You will be amazed by the number of things needed to make your little pocket love-joy the amazing device it is. This article by Techradar (a must-read) just goes to show how extravagant we can get with the earth’s resources to achieve the connected world & pure mobile entertainment of our dreams.

The collective embarrassment of the world has shone through in ways, some more innovative than others. Fairphone is an ambitious project to manufacture phones in a process that is conscious of the environmental impact of the business. That’s one. Add to this the various modularity implementations by Google (Project Ara), Motorola and LG among others; projects that aim to make your phone or tablet last longer with swappable/upgradeable parts. There are refurbishment programs too, most recently by Samsung, to sell used phones. This counteracts the need to manufacture gadgets for the mid-tier or low-tier market segment. Apple too has been doing this. The auto industry swivels around this, even.

Then there is the whole recycling business.

Various phone parts go to waste with our thrifty nature. We discard too much. A huge percentage of e-waste is made up of phones and tablets which are almost always non-upgradeable. Most computers can be upgraded. Thankfully, a number of companies and organizations have grown around/adapted ways to deal with this issue within the African continent and specifically in Kenya, Recycle Afrika and WEEE Centre (Kenya) being some of the notable organizations dealing with e-waste.

Japan is one of the countries that has been on the forefront in this strategy that the UN now calls “one of the world’s fastest growing streams of waste” in the society today. According to The Verge, they have been recycling tons of e-waste year after year, 2014 being a remarkable one where they salvaged 143 kilograms of gold, 1.566 tons of silver and 1.112 tons of copper, all of which are crucial in the manufacture of electronics, which the country is known for.

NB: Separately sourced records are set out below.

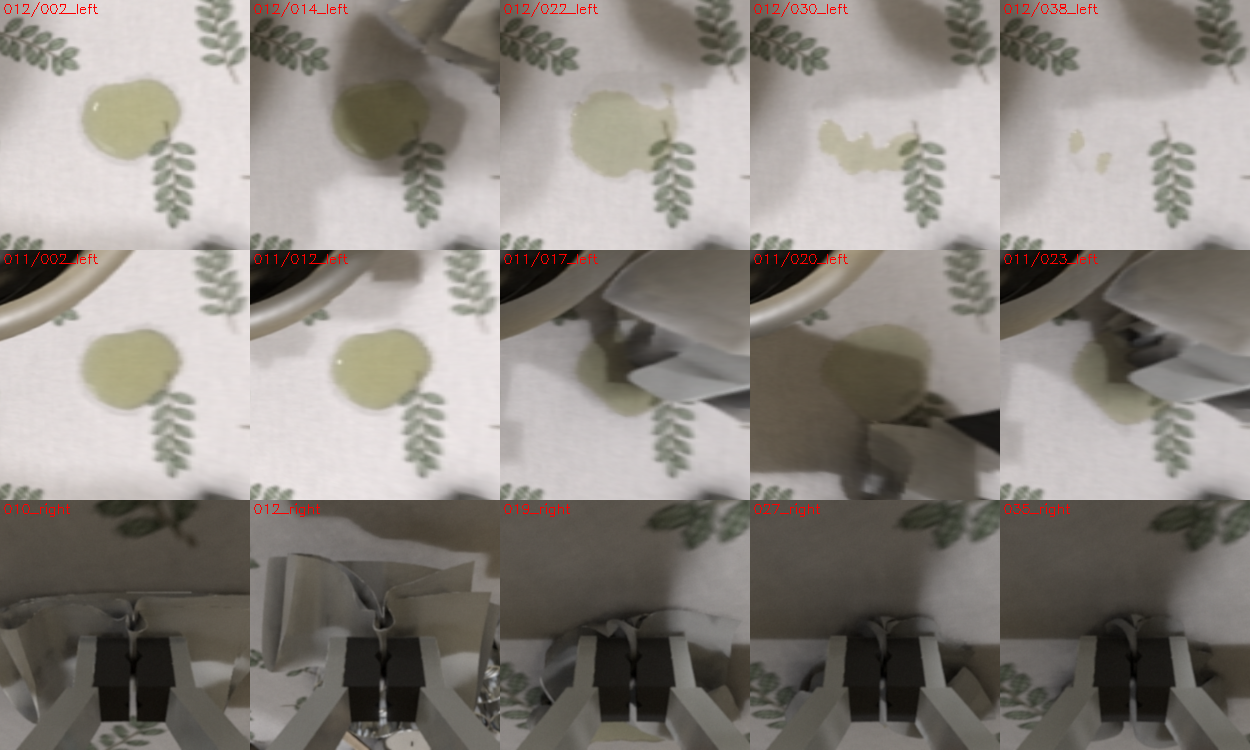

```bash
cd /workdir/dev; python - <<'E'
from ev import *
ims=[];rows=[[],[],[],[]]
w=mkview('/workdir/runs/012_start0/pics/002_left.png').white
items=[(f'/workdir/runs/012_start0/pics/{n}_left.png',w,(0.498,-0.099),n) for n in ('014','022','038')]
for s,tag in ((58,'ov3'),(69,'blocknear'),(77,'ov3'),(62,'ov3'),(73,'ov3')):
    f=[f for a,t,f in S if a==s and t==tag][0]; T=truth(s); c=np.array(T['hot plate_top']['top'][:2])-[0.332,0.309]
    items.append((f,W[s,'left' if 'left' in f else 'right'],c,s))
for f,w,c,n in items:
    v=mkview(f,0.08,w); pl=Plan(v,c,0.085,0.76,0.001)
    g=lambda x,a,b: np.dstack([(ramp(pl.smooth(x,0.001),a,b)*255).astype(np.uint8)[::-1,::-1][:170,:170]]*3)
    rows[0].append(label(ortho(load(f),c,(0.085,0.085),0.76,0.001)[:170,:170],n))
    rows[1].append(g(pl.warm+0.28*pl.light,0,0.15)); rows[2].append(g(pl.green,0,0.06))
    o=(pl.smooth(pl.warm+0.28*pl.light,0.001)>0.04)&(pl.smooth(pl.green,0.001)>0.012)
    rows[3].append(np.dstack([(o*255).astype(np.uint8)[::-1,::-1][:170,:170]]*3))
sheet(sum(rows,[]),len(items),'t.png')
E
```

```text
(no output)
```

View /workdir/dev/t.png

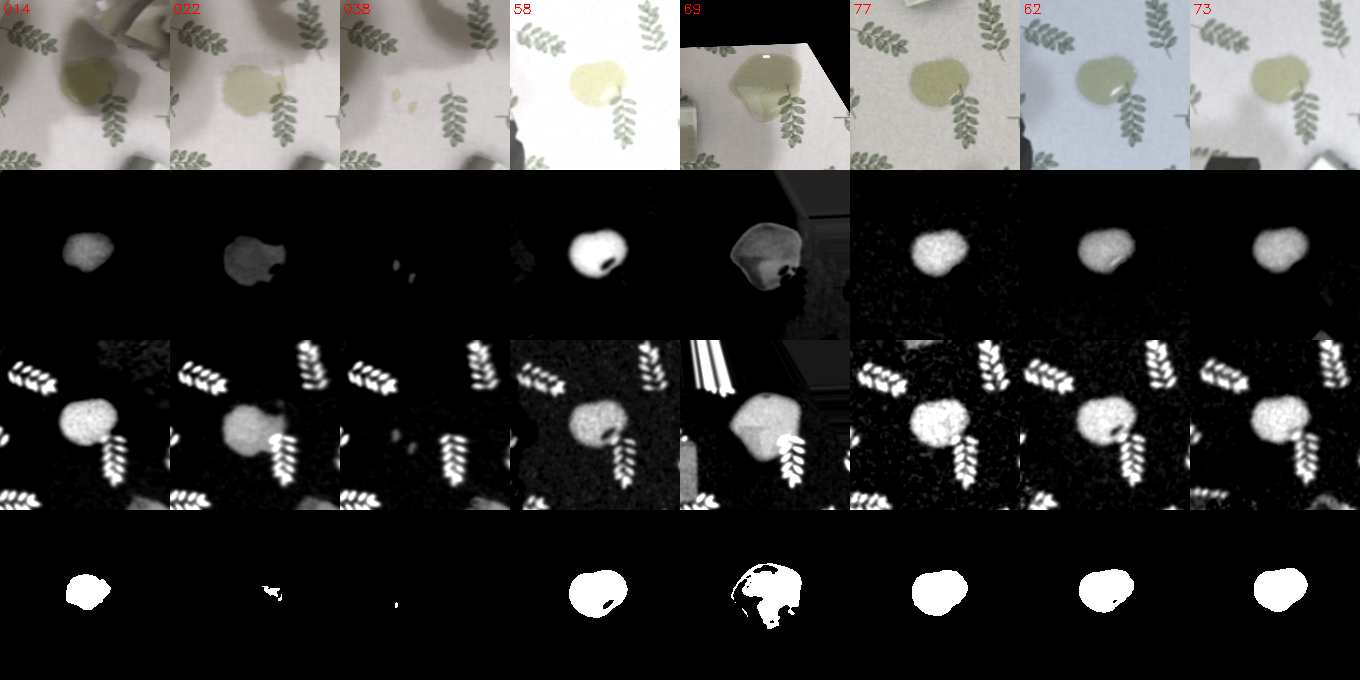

One of their strategies, according to Nikkei Asian Review and The Verge, is to reclaim all the precious metals required for the 2020 Tokyo Olympics medals from e-waste. This isn’t unachievable with the numbers shown above. This is an important move not just in an effort to ease the environmental burden of such manufacturing processes but also because the Olympics is a global hallmark event. If this glowing event itself shows effort in recycling and actually giving a damn about the environment, then perhaps these actions will be mirrored elsewhere in the world.

I honestly root for this. In the next Olympics, there hopefully will be more than games to cheer for.